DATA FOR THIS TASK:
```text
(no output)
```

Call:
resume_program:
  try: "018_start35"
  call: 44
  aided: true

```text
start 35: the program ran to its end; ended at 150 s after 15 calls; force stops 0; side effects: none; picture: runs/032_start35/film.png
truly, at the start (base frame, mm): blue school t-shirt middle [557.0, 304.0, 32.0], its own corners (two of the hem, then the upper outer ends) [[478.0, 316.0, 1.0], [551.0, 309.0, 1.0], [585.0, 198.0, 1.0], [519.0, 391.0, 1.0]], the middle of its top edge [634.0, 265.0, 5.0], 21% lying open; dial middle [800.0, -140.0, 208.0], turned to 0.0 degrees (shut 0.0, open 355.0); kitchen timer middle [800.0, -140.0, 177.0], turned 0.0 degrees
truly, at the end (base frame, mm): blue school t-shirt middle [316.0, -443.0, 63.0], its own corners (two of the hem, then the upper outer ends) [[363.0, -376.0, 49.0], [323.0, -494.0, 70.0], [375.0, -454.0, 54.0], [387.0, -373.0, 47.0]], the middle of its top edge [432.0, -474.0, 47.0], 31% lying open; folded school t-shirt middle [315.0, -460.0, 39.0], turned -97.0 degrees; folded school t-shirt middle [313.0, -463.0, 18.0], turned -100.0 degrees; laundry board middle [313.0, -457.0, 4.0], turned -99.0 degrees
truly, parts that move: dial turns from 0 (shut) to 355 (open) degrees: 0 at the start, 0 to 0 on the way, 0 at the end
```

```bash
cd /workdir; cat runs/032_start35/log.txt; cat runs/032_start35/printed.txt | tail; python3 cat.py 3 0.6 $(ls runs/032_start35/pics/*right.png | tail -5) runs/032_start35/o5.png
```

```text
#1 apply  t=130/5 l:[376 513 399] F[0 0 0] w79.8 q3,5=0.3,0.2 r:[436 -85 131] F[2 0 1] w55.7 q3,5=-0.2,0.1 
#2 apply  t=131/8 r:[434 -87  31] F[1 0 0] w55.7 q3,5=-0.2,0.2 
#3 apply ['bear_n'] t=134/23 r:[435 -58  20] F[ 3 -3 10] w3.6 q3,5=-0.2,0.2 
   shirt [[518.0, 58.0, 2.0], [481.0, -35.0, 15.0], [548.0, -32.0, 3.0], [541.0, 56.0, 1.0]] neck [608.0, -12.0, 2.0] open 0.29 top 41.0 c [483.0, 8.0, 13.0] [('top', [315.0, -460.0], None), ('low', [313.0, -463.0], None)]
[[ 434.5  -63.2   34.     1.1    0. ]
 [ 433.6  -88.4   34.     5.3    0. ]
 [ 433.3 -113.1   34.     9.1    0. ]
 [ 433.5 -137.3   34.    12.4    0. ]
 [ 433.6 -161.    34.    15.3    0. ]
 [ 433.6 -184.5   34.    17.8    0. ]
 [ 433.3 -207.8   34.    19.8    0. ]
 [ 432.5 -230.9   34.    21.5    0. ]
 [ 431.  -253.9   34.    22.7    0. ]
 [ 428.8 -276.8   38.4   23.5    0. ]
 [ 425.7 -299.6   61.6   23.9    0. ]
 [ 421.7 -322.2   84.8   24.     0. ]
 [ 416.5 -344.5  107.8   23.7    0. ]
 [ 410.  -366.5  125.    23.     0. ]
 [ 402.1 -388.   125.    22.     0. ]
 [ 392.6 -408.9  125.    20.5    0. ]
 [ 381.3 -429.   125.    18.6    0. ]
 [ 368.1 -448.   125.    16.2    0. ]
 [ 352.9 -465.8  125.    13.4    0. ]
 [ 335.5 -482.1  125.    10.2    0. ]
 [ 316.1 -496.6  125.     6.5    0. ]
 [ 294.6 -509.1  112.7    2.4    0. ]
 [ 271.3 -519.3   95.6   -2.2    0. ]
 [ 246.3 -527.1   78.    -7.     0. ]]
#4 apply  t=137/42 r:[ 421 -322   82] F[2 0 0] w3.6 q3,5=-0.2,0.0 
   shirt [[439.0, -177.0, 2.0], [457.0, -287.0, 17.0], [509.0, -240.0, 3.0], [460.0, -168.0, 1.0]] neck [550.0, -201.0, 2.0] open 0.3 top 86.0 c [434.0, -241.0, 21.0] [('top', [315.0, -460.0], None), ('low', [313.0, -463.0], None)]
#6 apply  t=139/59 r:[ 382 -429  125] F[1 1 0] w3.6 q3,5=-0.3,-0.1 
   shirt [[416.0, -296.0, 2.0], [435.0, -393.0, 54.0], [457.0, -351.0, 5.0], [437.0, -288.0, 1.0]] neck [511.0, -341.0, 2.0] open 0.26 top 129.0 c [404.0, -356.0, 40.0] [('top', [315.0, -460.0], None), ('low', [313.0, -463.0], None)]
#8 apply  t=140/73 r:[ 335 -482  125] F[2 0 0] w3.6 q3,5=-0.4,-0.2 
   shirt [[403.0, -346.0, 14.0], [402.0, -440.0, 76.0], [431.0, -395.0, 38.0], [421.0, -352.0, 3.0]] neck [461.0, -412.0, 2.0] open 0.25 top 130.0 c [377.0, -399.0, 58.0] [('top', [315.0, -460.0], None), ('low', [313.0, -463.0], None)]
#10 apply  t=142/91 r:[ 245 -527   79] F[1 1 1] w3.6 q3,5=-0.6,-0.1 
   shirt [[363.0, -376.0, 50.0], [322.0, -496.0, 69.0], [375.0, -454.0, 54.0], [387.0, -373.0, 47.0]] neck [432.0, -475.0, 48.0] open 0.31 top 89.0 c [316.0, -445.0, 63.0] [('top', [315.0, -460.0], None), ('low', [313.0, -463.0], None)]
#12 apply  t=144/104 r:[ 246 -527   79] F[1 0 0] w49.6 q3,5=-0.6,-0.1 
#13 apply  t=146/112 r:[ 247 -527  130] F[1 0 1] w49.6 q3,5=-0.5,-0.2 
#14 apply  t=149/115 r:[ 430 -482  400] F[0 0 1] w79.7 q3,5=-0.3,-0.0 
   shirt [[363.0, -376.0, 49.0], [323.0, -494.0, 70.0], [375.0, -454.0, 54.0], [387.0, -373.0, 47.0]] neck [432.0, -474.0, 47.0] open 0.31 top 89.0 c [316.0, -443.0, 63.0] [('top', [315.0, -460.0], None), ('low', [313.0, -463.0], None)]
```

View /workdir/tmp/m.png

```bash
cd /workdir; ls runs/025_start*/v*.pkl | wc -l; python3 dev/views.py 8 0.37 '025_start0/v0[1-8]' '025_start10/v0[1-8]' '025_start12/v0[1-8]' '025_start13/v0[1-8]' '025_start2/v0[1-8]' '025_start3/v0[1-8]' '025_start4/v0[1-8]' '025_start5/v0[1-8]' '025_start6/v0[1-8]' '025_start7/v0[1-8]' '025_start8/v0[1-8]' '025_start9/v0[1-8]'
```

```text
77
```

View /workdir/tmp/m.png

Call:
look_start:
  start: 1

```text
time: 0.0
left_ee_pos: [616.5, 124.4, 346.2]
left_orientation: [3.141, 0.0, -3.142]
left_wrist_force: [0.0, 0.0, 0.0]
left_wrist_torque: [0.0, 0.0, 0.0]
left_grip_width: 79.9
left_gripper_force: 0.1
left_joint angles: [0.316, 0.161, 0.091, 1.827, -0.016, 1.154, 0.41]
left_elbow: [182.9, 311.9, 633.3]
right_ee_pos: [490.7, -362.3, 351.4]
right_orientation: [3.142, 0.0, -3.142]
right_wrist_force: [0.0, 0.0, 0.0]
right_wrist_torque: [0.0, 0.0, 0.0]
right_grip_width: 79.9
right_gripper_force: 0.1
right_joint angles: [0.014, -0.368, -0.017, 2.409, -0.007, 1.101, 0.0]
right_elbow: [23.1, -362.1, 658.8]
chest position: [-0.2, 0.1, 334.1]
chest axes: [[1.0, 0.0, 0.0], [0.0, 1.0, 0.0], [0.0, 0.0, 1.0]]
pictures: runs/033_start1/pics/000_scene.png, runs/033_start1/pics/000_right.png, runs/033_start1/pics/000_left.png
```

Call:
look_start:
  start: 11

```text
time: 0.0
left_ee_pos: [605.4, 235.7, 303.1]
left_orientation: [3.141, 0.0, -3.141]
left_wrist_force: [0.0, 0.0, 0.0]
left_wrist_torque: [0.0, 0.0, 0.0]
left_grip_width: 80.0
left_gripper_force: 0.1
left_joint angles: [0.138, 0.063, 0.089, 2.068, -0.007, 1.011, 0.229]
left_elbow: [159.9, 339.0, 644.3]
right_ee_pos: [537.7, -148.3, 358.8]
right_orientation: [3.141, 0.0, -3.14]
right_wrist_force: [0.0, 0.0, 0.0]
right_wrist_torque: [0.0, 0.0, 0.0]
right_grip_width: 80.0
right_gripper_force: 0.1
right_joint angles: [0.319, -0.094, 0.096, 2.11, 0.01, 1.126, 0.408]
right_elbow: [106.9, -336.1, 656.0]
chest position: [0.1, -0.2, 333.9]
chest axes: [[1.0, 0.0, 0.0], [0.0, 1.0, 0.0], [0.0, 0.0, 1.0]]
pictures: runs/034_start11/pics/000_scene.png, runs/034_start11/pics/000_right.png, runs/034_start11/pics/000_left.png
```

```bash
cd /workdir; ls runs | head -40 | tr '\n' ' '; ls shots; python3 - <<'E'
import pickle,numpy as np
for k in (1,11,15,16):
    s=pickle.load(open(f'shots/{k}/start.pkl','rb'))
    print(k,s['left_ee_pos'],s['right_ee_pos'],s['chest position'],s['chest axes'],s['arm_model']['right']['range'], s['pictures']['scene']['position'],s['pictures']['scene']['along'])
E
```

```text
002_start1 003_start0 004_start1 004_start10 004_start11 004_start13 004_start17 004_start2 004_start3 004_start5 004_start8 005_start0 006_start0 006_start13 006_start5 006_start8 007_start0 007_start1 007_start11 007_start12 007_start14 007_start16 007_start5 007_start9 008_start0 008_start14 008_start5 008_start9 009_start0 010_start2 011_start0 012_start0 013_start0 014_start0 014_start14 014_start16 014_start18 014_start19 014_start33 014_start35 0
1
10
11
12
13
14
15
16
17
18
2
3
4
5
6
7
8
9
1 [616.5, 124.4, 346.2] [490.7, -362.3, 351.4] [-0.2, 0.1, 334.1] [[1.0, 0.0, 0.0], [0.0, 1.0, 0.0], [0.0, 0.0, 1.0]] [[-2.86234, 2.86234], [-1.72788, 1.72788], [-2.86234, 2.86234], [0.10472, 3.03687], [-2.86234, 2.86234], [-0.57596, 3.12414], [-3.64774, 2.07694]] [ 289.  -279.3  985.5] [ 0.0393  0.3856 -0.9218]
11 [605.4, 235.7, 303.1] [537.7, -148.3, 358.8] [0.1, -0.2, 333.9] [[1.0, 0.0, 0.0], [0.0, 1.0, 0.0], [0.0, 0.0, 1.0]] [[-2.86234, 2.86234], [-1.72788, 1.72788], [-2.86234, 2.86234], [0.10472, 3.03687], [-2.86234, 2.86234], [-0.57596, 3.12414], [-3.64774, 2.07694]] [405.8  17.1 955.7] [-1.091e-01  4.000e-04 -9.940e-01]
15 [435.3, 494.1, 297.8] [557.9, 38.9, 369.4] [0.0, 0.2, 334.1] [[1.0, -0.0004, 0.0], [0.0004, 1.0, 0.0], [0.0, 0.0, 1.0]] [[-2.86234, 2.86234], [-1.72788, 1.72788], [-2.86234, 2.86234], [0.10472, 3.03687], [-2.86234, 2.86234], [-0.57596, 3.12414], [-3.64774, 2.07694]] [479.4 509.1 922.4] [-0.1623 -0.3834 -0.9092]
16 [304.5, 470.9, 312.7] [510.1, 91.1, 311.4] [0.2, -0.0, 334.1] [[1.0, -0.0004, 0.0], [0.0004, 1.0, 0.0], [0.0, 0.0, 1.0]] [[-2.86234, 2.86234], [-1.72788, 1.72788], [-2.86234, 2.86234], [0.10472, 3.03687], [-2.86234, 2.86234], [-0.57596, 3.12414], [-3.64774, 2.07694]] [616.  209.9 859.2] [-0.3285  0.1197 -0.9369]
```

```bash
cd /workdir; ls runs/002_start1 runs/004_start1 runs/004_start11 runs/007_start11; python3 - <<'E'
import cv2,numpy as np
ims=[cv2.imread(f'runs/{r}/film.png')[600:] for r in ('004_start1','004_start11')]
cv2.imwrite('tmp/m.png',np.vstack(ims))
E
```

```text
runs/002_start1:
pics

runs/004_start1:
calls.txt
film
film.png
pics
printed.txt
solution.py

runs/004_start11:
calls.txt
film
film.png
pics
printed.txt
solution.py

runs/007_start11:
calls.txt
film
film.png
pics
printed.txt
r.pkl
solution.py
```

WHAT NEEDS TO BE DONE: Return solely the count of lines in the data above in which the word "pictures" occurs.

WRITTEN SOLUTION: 3